Today, from what Edwards tells me, Phlow has strong investor interest in the company.

Also, I wouldn’t be surprised to see announcements in the near future regarding customer partnerships with hospital networks throughout the U.S.

How We Perceive

And so, Phlow in a sentence:

A start-up resourcefully utilizing CDMOs and other industry relationships, while building out its own advanced API facilities, and creating an end-to-end, U.S.-based supply chain for common medicines.

It is difficult not to view this narrative as both fantastic, and somewhat fantastical.

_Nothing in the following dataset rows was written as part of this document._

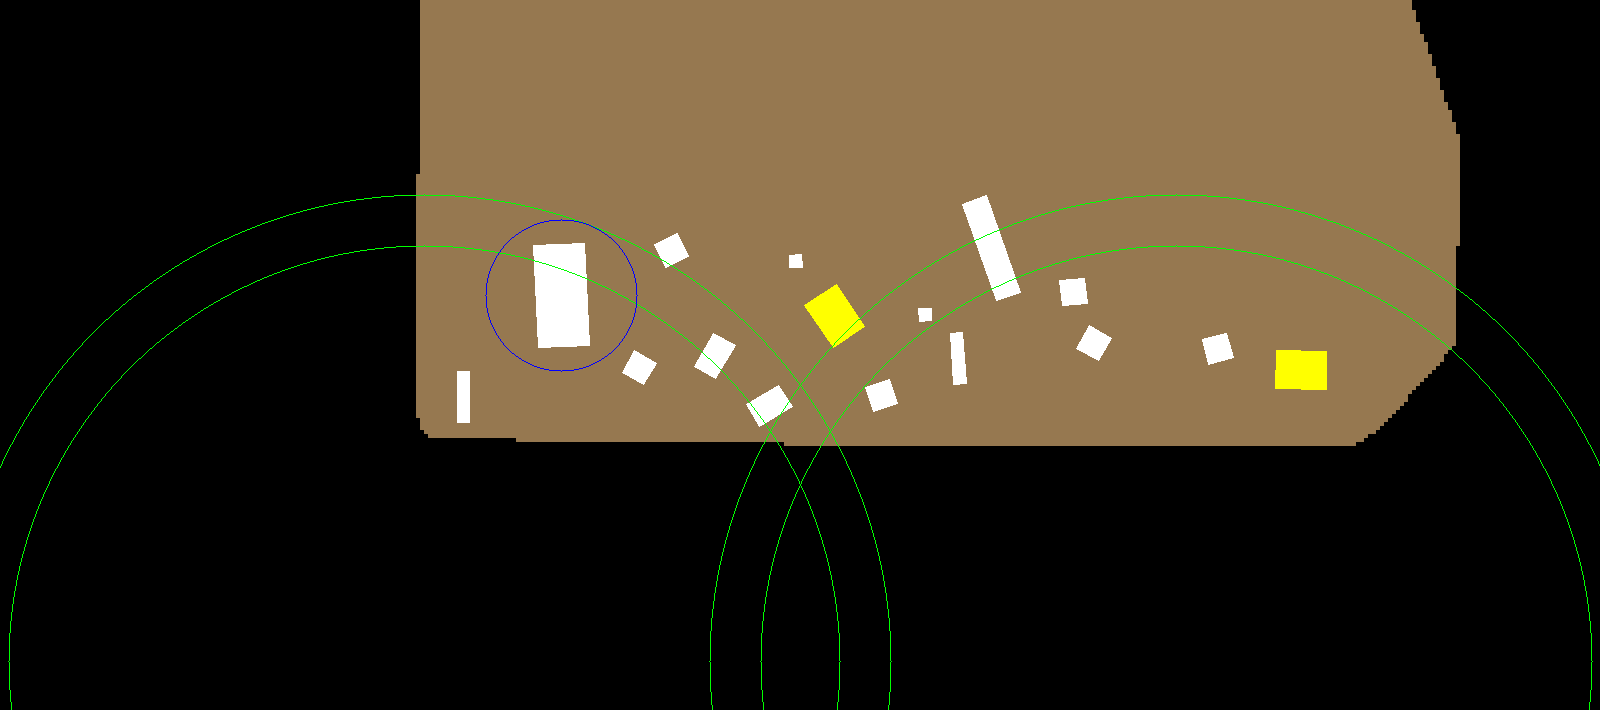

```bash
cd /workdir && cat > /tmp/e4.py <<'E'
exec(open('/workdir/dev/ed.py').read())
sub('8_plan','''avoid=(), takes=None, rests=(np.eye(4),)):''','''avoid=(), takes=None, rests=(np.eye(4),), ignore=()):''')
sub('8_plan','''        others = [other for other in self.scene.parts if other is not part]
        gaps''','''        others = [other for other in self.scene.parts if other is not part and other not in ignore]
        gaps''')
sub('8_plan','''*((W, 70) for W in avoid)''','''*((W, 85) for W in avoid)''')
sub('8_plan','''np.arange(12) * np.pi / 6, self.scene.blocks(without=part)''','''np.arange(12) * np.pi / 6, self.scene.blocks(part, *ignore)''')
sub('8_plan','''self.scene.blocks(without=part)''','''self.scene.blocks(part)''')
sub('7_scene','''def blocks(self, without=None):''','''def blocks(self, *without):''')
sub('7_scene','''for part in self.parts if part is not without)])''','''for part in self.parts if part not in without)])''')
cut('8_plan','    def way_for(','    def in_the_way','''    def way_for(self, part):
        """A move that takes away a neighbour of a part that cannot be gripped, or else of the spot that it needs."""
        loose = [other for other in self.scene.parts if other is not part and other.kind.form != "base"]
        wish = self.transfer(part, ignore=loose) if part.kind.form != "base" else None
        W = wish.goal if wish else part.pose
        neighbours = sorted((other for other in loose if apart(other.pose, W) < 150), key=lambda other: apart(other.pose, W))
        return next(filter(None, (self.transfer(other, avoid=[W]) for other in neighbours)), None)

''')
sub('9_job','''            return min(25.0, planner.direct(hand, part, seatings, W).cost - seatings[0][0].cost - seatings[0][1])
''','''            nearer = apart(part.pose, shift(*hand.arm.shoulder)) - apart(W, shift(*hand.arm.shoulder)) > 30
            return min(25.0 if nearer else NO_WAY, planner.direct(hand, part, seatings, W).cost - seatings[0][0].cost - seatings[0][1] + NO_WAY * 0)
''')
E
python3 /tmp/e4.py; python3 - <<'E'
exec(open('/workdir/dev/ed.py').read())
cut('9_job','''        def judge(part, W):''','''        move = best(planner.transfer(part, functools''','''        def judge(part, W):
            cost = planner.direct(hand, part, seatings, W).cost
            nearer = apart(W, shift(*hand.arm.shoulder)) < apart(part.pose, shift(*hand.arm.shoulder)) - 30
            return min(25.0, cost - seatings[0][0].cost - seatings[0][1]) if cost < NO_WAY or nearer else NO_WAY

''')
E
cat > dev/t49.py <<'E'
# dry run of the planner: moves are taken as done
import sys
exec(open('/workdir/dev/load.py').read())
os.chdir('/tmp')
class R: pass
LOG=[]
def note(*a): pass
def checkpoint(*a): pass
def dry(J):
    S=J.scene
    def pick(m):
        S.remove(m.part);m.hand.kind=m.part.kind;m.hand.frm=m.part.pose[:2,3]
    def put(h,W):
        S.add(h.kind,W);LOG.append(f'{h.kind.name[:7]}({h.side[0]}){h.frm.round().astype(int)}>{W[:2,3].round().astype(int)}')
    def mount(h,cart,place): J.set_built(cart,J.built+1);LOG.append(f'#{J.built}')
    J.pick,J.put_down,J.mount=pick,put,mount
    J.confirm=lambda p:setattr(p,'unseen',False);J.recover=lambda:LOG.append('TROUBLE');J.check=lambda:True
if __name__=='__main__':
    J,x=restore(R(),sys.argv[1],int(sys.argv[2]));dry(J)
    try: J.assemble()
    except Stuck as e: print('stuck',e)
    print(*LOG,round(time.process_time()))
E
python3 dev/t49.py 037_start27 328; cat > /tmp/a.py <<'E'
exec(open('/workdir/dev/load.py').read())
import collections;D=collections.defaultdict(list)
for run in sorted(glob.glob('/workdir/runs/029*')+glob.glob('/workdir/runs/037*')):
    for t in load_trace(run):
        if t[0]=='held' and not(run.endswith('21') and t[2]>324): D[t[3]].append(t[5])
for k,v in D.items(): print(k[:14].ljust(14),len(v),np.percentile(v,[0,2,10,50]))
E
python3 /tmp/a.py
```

Phlow has had to deal with misperceptions, some uninformed criticism, and even the political biases of 2020, both from inside and outside the biopharma industry.

Edwards comments:

“Yes, there's some of that from other pharma folks and the media. If I were them, I'd also be asking, ‘Who the heck are these guys?’ I totally agree with that.

“So who are we?

“We are the ones who were working out a visionary plan with an end-to-end domestic approach for supplying essential medicines, who then stepped up and reached out to our government in a time of crises.

“Nobody else was focused on these problems so intently or offering solutions.

“When the pandemic hit, all we sought to do was ensure the administration and government agencies knew we had immediate and longer-term solutions– for a problem they weren’t even specifically focused on yet.”

I believe we can say we are all focused now.

And that includes keeping tabs on these grand plans of Phlow, whose business model I’ve dubbed a “Biopharma CDMO.”

Hopefully, this series spurs Outsourced Pharma readers to further considerations of your own “grand” planning for your organization.

And as part of that, to achieving more creative relationships with your CDMOs and other partners, and even our government.  


Editor’s Note: This concludes my exclusive, three-part discussion with Phlow Corporation co-founder and CEO, Dr. Eric Edwards.